As stated in RG 1.203, an EM is the calculational framework for evaluating the behavior of the reactor system during a postulated transient or design-basis accident. As such, the EM may include one or more computer programs, special models, and all other information needed to apply the calculational framework to a specific event, as illustrated by the following examples:

(1) Procedures for treating the input and output information (particularly the code input arising from the plant geometry and the assumed plant state at transient initiation)

(2) Specification of those portions of the analysis not included in the computer programs for which alternative approaches are used (3) All other information needed to specify the calculational procedure The entirety of an EM ultimately determines whether the results are in compliance with applicable regulations. Therefore, the development, assessment, and review processes must consider the entire EM.

The RELAP5 code geometry fixes the length of a junction fluid column joining two cells so that if a simple manometer is modeled, the inertia of the fluid column is determined by the geometry, not the length of the fluid column in the U-tube. Thus, the inertia of the fluid column in RELAP5 momentum formulation can be inconsistent with the junction geometry since this is fixed by the input. Comparisons of the NRELAP5 code with a simple oscillating manometer, with and without friction, shows that very quickly, RELAP5 predicts an incorrect period that is completely out of phase with the correct solution. Such behavior is attributable to the improper fluid inertia

specified by the RELAP5 geometric formulation. If this fundamental numerical deficiency exists, the code capability to accurately calculate the natural circulation flow during steady state and transient becomes questionable. Thus, the calculated two-phase water level above the core during a loss of coolant accident (LOCA), which is the figure of merit of the analysis, may not be conservative.

x Please discuss the impact of this modeling feature on the NRELAP5 prediction of fluid level and flow behavior in a manometer with and without friction and the impact on the predictive capabilities of heterogeneous fluid behavior in the vessel in the NuScale primary system under transient LOCA conditions.

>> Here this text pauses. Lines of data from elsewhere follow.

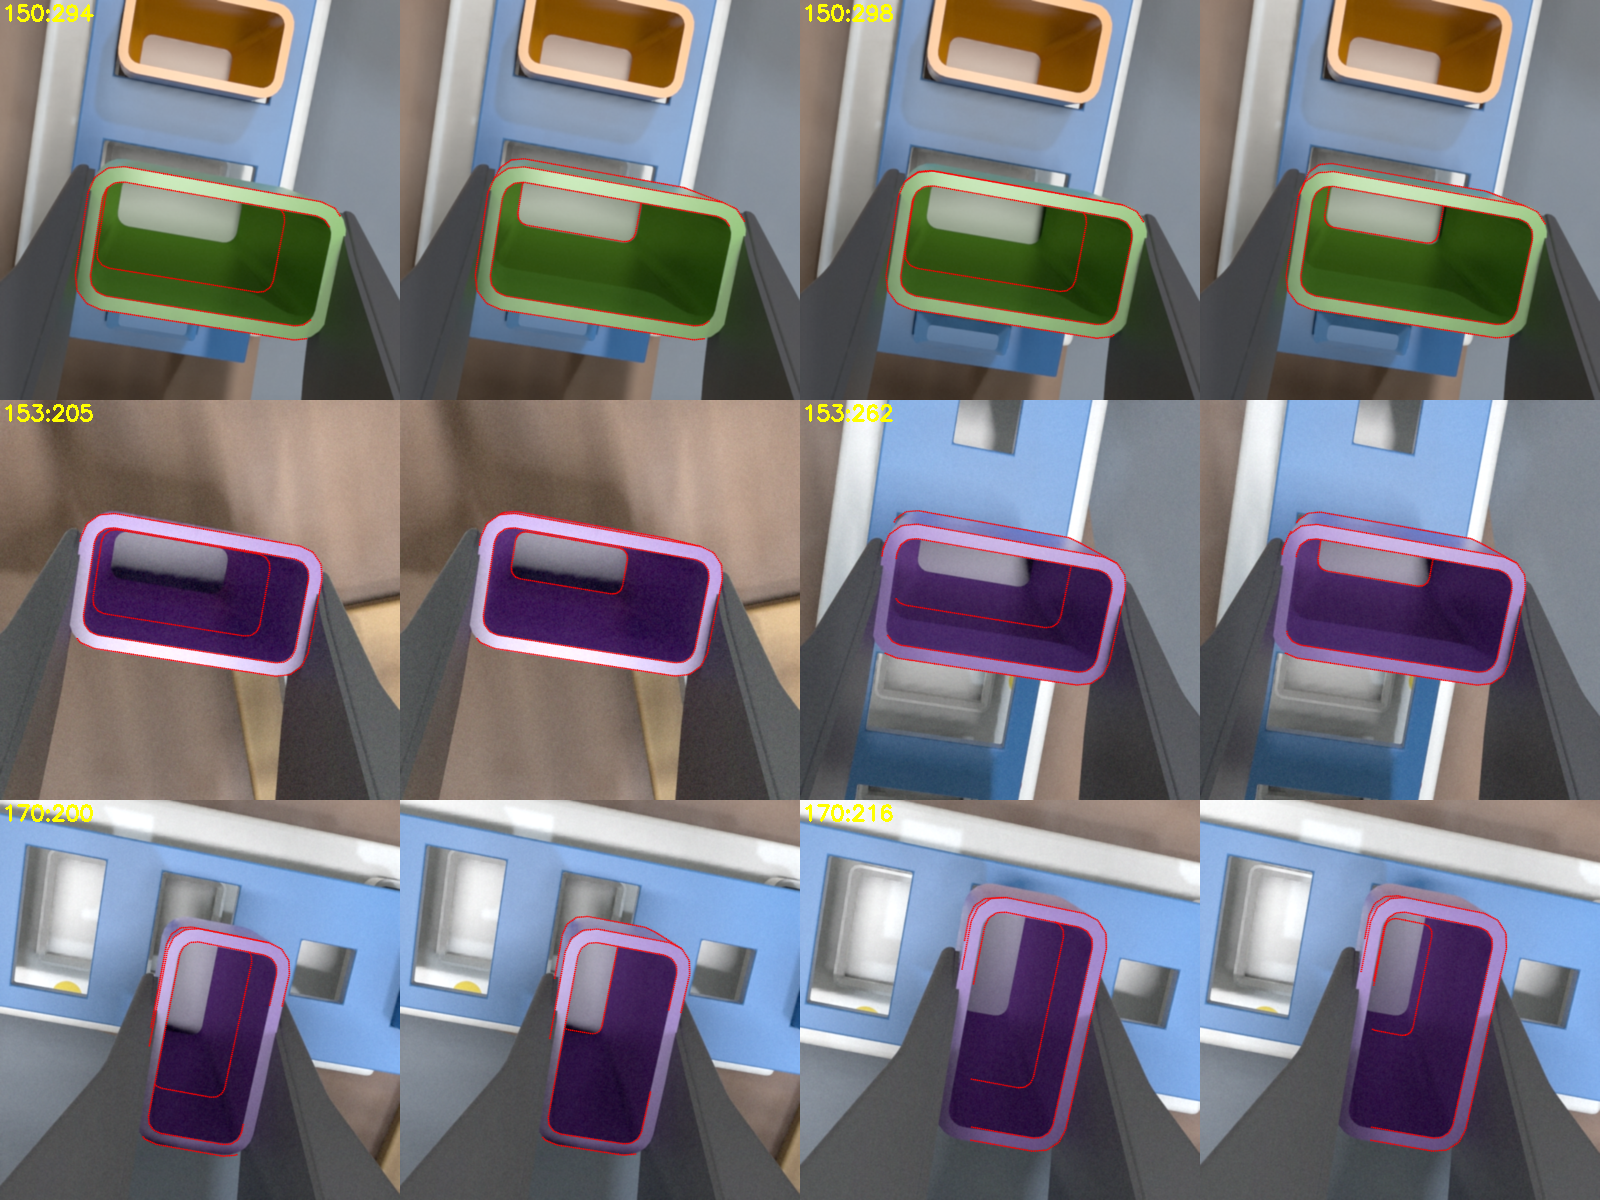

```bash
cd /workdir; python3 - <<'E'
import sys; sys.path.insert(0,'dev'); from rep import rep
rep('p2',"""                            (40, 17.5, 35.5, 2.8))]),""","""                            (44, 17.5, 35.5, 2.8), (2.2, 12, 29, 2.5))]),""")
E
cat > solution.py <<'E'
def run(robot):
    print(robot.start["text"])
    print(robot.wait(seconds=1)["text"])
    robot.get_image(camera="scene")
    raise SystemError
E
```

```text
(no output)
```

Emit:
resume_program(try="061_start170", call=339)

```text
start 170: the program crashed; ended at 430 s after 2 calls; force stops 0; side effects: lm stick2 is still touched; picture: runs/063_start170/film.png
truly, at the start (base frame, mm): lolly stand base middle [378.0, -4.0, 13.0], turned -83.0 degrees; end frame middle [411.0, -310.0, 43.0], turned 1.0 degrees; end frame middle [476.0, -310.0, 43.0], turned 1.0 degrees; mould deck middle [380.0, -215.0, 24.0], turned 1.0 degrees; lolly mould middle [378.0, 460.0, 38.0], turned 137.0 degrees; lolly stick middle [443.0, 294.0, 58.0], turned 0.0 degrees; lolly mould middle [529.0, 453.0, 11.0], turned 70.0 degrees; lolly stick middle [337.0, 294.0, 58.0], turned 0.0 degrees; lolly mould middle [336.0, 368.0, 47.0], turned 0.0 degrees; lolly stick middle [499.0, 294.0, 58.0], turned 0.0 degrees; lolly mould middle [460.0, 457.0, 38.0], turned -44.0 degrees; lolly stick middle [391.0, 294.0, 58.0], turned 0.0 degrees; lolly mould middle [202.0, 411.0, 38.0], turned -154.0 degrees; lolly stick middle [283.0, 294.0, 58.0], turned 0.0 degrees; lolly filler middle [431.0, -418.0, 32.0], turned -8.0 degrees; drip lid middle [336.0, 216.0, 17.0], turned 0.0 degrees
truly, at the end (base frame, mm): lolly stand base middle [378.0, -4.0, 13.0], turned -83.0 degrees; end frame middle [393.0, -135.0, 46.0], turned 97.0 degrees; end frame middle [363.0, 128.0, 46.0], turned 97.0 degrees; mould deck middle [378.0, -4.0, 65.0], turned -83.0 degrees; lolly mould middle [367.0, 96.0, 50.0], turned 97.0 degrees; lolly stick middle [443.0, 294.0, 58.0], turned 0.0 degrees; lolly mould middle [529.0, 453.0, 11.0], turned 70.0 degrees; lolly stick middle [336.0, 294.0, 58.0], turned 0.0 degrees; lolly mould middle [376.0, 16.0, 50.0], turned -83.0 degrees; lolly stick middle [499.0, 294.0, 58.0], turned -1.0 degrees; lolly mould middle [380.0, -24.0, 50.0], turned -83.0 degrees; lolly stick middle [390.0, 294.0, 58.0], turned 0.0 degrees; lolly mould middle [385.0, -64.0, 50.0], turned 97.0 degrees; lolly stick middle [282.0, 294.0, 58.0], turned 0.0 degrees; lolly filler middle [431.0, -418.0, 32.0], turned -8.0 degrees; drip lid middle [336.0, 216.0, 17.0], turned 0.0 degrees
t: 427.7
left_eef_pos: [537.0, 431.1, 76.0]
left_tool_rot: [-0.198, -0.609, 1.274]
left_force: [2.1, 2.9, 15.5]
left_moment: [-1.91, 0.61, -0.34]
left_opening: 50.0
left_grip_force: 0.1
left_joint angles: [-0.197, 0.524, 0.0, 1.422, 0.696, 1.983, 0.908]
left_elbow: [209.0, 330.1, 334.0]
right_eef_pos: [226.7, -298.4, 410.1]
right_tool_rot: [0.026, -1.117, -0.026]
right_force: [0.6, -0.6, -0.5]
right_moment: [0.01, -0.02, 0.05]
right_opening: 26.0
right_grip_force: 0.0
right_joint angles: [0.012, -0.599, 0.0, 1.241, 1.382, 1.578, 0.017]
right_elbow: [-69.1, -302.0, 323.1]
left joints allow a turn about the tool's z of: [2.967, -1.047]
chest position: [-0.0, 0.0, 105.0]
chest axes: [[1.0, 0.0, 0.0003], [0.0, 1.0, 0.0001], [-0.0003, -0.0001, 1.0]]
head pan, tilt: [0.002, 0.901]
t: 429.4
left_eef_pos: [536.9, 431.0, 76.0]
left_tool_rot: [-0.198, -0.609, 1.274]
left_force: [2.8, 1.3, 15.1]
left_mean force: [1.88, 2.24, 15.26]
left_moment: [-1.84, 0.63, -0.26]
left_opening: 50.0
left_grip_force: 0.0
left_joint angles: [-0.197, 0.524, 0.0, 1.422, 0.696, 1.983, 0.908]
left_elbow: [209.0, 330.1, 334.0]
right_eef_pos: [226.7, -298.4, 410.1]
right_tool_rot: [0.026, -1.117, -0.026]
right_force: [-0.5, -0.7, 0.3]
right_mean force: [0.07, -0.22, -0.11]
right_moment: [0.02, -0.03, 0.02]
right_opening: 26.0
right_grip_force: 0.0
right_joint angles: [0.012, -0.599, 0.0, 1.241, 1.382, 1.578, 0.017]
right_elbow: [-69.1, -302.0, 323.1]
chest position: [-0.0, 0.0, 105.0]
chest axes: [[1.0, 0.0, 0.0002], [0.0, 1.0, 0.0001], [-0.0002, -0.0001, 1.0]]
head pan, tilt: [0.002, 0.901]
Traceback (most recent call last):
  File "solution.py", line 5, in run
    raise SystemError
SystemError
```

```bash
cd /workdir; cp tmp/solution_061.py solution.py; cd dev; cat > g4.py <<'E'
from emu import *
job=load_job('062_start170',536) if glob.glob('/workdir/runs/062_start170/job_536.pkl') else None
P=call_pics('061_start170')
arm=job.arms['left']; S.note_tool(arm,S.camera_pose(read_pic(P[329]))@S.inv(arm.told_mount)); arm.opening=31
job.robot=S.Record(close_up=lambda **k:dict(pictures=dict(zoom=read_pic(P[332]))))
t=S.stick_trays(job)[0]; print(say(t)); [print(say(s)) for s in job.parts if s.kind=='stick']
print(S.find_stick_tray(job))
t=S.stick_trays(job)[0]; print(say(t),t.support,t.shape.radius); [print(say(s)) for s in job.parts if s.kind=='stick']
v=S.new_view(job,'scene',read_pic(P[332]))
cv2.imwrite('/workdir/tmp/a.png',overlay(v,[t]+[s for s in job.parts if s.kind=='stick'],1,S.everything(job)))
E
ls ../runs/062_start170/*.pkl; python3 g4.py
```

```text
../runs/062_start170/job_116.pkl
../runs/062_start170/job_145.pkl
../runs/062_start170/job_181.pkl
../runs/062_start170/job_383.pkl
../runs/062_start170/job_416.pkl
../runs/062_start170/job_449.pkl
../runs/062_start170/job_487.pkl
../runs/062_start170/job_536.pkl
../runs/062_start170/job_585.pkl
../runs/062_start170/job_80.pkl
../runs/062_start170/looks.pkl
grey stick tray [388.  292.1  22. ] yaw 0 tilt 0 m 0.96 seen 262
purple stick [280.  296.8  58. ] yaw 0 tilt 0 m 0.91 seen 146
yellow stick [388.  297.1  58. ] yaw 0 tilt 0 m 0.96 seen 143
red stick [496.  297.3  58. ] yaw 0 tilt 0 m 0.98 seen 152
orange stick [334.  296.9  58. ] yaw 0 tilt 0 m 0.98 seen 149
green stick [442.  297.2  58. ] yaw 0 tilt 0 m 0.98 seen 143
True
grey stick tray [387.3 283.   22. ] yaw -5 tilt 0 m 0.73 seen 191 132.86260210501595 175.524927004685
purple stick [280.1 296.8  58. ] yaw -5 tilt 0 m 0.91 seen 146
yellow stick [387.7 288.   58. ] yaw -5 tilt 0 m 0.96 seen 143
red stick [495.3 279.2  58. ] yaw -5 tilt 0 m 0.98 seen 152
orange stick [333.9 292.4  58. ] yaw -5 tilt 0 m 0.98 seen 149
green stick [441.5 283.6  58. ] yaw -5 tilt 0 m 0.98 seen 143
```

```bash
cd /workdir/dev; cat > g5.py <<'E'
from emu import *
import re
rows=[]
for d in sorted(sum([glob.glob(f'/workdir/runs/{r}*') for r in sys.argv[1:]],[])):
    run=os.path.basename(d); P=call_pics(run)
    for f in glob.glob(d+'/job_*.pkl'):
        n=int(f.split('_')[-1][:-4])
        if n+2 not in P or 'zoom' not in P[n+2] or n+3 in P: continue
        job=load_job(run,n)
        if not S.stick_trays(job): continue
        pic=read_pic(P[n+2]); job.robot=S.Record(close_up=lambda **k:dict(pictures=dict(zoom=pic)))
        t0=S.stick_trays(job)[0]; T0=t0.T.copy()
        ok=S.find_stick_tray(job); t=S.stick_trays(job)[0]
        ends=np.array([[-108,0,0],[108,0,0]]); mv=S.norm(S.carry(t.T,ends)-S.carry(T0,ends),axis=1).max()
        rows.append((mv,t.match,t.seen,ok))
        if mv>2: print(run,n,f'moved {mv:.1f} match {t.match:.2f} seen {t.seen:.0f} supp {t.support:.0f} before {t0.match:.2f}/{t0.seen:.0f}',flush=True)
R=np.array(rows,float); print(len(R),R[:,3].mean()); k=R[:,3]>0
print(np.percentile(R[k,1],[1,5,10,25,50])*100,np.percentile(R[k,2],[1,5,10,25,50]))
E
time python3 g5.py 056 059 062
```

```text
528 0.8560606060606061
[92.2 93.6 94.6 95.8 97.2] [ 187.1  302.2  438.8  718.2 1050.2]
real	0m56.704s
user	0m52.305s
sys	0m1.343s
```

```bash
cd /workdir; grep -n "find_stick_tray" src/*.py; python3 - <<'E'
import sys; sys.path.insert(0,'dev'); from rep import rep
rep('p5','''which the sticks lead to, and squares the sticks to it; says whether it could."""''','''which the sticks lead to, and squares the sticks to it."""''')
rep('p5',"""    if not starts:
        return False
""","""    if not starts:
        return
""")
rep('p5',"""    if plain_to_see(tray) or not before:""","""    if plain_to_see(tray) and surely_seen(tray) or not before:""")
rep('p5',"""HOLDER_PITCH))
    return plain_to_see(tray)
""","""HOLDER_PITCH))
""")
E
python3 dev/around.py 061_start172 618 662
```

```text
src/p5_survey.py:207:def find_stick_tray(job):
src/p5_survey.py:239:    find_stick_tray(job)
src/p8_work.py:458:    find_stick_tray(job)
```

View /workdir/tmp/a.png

x For the manometer input test problem (with and without friction) and solutions provided to NuScale by the staff, please provide the comparisons of NRELAP5 to the manometer solutions with and without friction, showing the flow rates and levels vs time.

x Please also discuss the impact of any conclusions from these comparisons to the ability of NRELAP5 to predict emergency core cooling system response in the small modular reactor following the limiting small break LOCA.